Par Patrick Kitoko
Les FARDC -Forces Armées de la République Démocratique du Congo- ont annoncé, dans un communiqué rendu public, que leurs positions ont été attaquées dans l’Est du pays par l’armée rwandaise et ses « supplétifs » de l’Alliance Fleuve Congo / Mouvement du 23 mars (AFC/M23).
Selon l’armée congolaise, ces attaques ont visé plusieurs positions stratégiques situées dans les provinces du Nord-Kivu et du Sud-Kivu, deux régions régulièrement en proie à l’instabilité sécuritaire.

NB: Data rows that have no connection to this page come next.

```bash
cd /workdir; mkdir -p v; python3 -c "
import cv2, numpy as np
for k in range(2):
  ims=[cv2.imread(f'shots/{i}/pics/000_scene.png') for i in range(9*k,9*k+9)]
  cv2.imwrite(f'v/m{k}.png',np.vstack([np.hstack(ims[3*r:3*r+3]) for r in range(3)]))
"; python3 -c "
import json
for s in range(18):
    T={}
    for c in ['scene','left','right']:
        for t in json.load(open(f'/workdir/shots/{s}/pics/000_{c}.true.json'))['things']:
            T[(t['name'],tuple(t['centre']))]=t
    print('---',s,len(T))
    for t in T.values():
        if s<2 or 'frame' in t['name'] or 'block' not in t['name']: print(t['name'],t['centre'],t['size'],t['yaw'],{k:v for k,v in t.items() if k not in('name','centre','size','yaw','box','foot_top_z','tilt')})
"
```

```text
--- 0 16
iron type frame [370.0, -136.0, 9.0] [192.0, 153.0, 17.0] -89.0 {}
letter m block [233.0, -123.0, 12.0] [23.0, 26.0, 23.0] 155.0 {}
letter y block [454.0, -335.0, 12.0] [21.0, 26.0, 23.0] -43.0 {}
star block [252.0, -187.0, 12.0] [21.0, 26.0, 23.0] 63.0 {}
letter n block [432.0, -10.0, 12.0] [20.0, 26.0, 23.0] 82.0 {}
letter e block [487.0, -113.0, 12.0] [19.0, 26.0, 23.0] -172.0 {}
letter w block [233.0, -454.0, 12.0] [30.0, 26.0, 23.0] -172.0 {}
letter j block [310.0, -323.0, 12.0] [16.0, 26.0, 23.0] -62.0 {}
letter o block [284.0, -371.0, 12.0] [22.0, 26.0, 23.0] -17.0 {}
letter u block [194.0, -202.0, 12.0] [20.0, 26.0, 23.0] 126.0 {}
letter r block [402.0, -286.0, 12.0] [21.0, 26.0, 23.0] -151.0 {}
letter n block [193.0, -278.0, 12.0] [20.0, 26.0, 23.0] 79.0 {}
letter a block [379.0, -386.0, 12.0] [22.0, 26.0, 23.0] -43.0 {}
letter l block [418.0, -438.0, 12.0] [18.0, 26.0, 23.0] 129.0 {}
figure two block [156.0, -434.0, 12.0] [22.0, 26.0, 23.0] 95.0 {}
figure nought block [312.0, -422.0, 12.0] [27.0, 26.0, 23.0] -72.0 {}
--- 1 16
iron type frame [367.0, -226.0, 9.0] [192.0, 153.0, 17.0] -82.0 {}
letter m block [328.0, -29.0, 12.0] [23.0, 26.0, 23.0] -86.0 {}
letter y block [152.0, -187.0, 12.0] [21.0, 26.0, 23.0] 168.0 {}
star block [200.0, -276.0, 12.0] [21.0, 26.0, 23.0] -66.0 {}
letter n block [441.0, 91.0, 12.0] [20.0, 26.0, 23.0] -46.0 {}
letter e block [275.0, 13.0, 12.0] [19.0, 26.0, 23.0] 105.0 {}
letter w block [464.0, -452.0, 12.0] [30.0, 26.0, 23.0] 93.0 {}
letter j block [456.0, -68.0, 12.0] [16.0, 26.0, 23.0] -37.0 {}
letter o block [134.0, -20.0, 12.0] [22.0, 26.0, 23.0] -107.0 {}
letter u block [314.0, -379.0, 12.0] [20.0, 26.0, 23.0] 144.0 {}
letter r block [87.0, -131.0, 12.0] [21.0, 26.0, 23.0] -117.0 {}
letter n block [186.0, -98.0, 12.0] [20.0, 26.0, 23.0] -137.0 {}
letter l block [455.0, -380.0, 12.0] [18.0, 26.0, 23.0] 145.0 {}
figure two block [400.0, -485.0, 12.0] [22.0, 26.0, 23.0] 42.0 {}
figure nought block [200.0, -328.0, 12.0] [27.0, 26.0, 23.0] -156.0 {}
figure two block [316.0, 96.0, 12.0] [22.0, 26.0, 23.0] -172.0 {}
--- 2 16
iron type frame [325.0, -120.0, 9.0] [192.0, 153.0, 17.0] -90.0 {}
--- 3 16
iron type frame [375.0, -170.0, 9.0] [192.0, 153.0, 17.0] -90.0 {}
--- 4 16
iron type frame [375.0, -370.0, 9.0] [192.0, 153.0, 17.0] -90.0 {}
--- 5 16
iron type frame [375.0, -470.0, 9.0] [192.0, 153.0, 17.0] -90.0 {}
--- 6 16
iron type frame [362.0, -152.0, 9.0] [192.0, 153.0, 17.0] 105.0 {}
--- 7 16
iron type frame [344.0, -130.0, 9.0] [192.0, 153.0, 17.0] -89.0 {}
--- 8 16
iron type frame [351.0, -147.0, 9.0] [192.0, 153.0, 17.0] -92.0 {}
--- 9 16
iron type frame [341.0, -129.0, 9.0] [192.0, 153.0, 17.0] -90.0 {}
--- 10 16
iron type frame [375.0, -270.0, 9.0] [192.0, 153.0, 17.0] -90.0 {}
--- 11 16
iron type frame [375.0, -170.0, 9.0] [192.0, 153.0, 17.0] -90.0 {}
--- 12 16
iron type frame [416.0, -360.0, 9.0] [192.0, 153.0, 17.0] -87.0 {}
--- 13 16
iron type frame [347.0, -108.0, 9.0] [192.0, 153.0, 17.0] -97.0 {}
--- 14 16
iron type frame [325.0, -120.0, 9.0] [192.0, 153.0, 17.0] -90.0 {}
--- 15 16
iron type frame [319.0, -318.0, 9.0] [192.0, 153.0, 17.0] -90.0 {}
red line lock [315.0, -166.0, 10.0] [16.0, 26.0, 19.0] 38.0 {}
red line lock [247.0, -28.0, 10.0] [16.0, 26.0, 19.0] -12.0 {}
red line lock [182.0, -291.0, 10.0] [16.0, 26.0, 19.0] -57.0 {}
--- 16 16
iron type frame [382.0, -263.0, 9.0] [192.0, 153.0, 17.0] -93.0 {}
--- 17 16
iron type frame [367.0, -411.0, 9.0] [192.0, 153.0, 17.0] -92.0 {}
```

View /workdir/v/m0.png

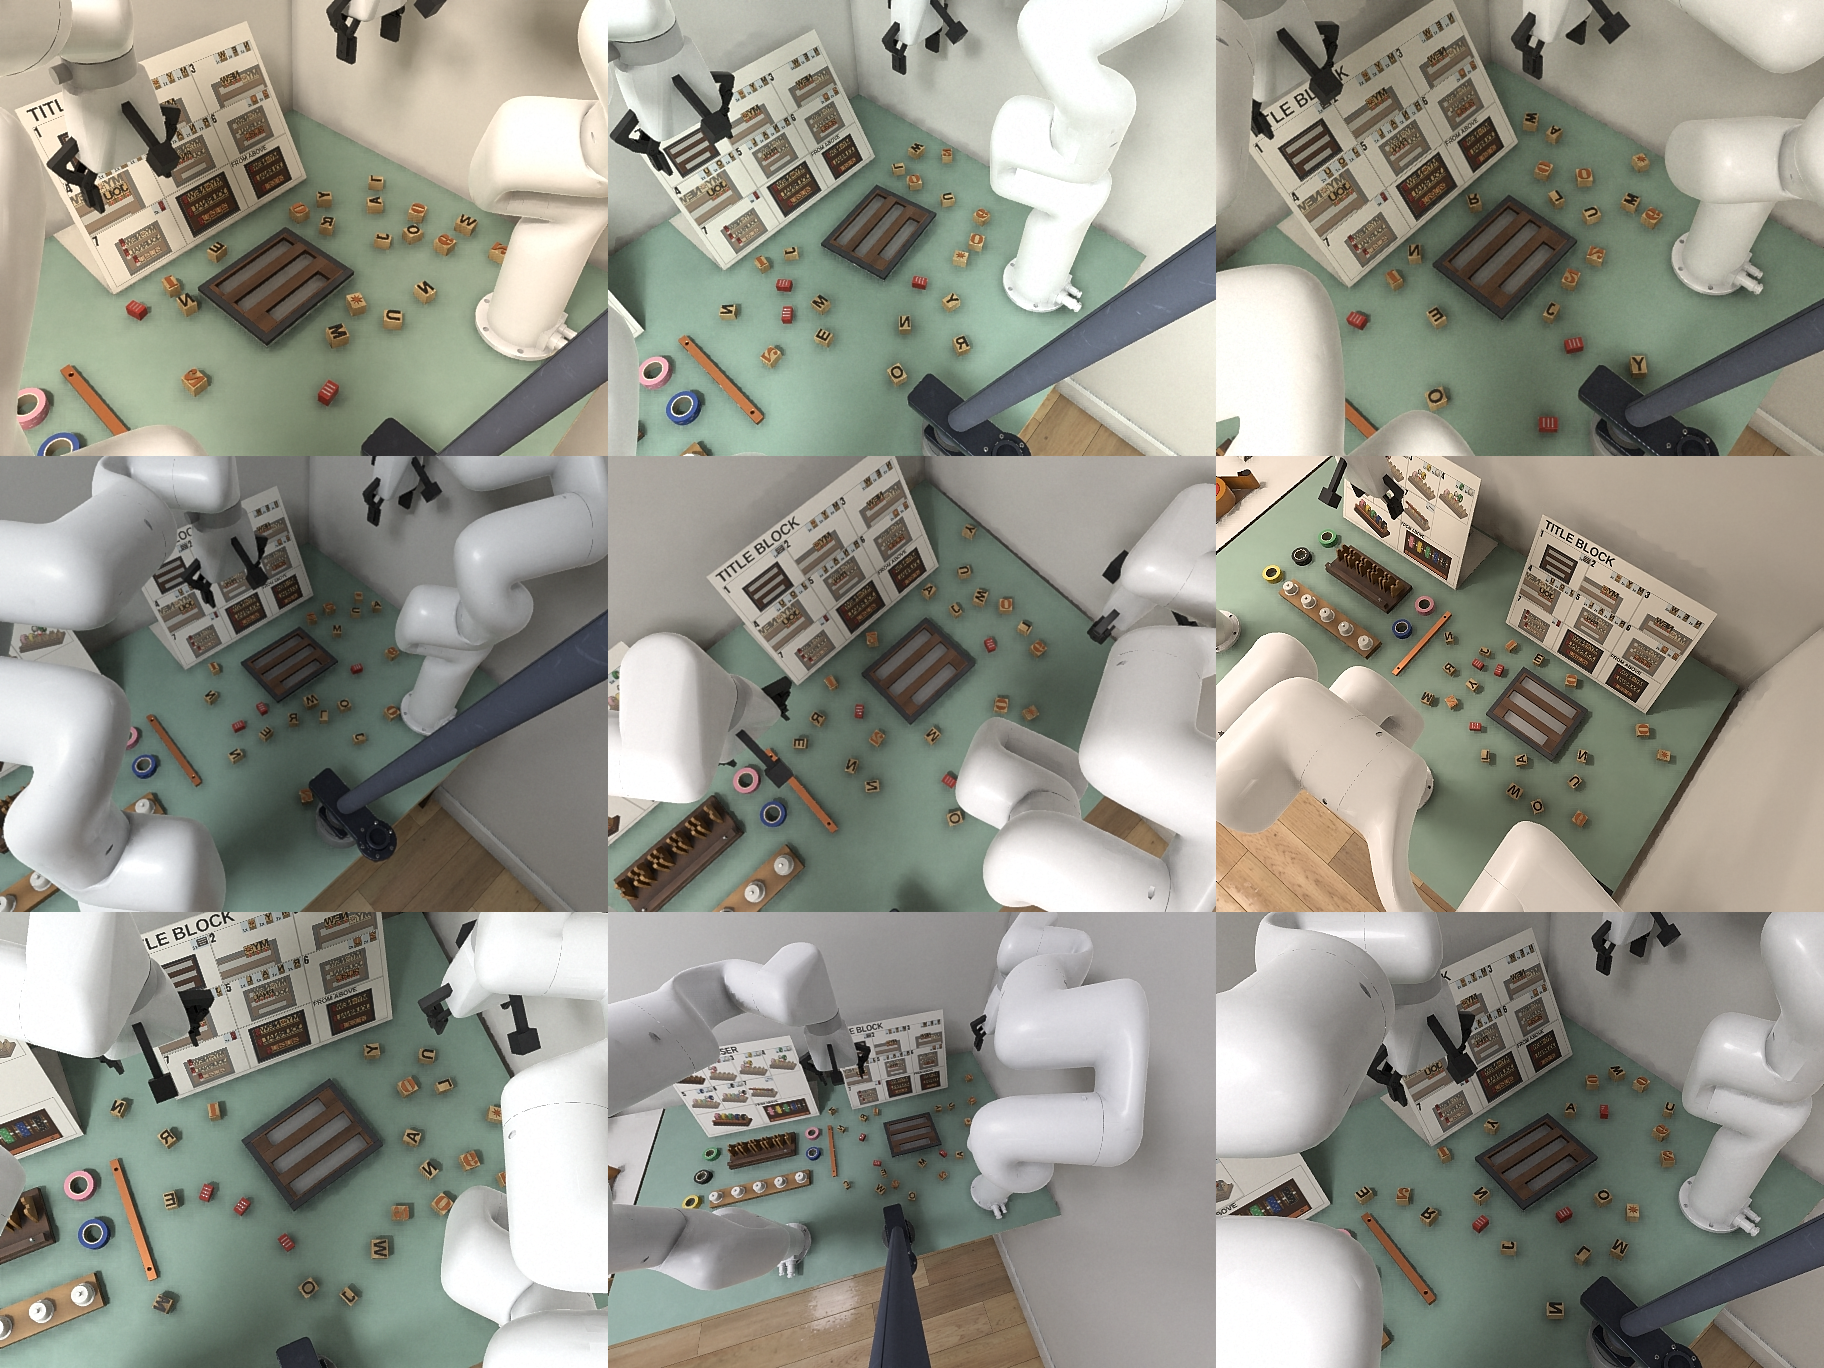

Les FARDC estiment que ces offensives constituent une violation du cessez-le-feu récemment suggéré par João Lourenço, président de la Angola, dans le cadre des efforts diplomatiques visant à apaiser les tensions dans la région des Grands Lacs.
Dans leur communiqué, les autorités militaires congolaises affirment informer à la fois la communauté nationale et internationale de cette situation, qu’elles qualifient de nouvelle escalade. Elles dénoncent une remise en cause des initiatives régionales destinées à favoriser un climat de désescalade et de dialogue.
Ces attaques interviennent alors que plusieurs tentatives de médiation ont été entreprises ces derniers mois pour restaurer la stabilité dans l’est de la République Démocratique du Congo. La proposition de cessez-le-feu formulée par le président angolais s’inscrivait dans cette dynamique, avec pour objectif de réduire les affrontements et d’ouvrir la voie à des discussions politiques.
La situation sur le terrain demeure tendue, tandis que les populations civiles des zones concernées continuent de subir les conséquences des violences armées.